Eva snorted and Savannah giggled, both rolling their eyes at my very, totally reasonable explanation for the event.

We sat in my room, only hours after the entire noodle to face ordeal, and although I'd given myself a very thorough shower I still smelled the phantom aroma of sweet and sour sauce every so often. Apparently Savannah had only seen the results, but Eva had gotten a full view of my attack and clearly was not convinced that I was the innocent party.

I was new born baby bunny levels of innocent.

But according to Eva, there was something up, and although she wasn't entirely wrong I needed the lying skills to convince her exactly that. My tactic was diversion, and the psychic noodle claim was ridiculous enough to make her lose her train of thought for a little while, at least.

"Well, Mr. Matthews' ridiculous amount of homework is calling for me, I think it's about time to go," Savannah murmured while checking the time on her phone, doing her best to stifle a yawn.

"I swear that the most boy interaction I've gotten in a week was when he reamed me out for copying Savannah's home work," Eva groaned, also lifting herself from the comforts of the pillow fortress I'd assembled on my bed.

"Oh, does Eva have the hots for teacher?" I grinned.

Eva pulled a face and Savannah laughed, because Mr.

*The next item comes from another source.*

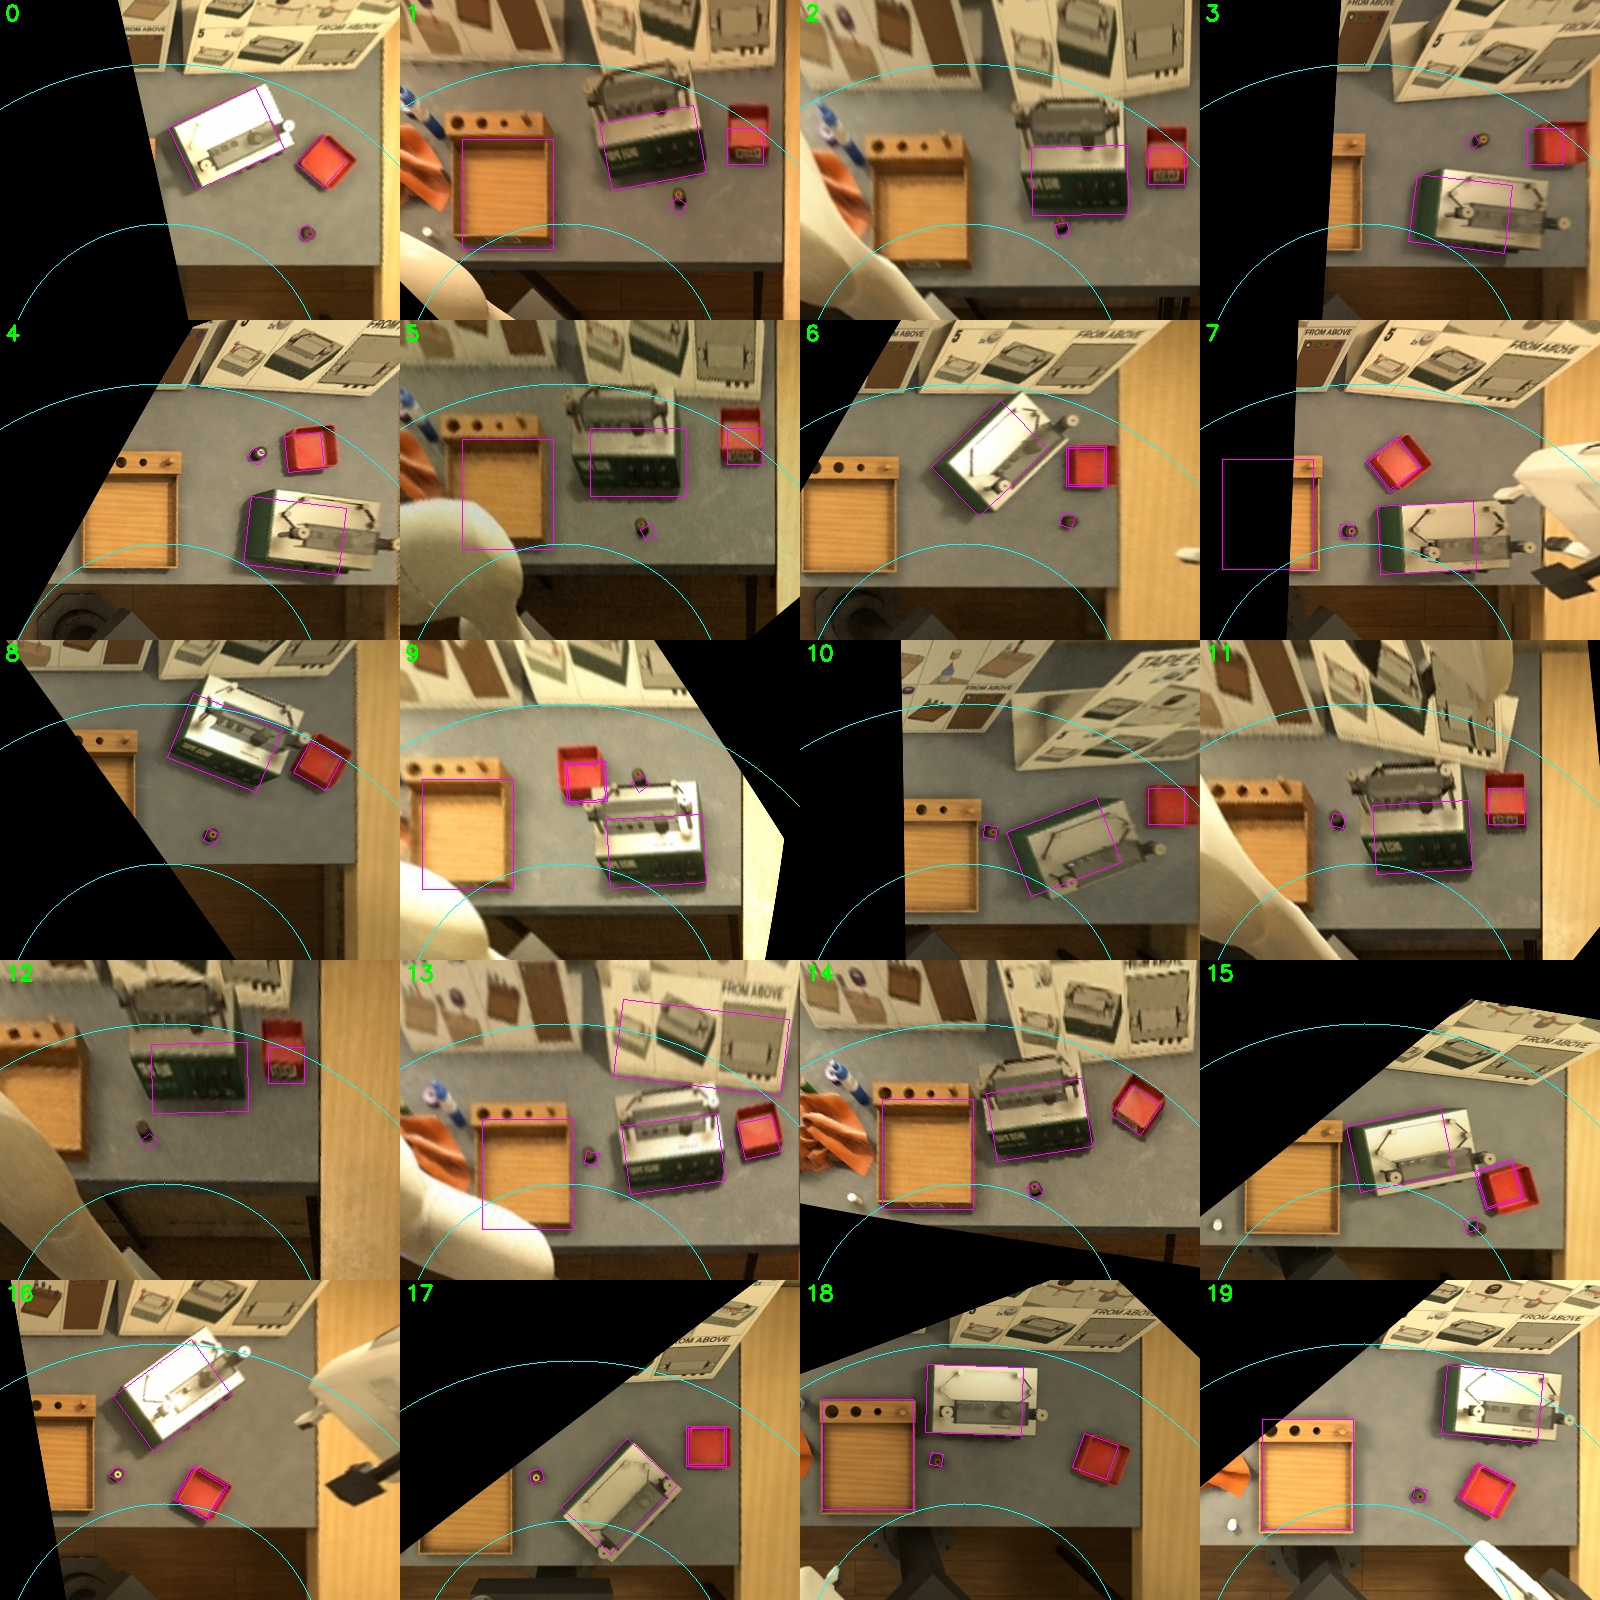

Matthews was much balder and plumper than the type that Eva usually went for. Also I was still pretty convinced he was sexually attracted to turtles after biology junior year.

"I have the hots for some fucking sleep," she moaned, and Savannah jingled her keys in response.

"Goodnight Stella, get lots of sleep," Savannah chimed and they both disappeared through the doorway, leaving me alone in my little sanctuary.

I sighed and blew a string of damp hair out of my face, instinctively running my fingers underneath my pillow to find it uncharacteristically bare. My diary used to make it's home there, but now it was next door in the clutches of Satan, and I felt it was almost like cheating to start a new one without finishing the other. I couldn't betray my diary like that, I had morals. And yet this was oddly one of the most distressing times of my life, with flying food and deals with the devil, and I had nowhere to write it.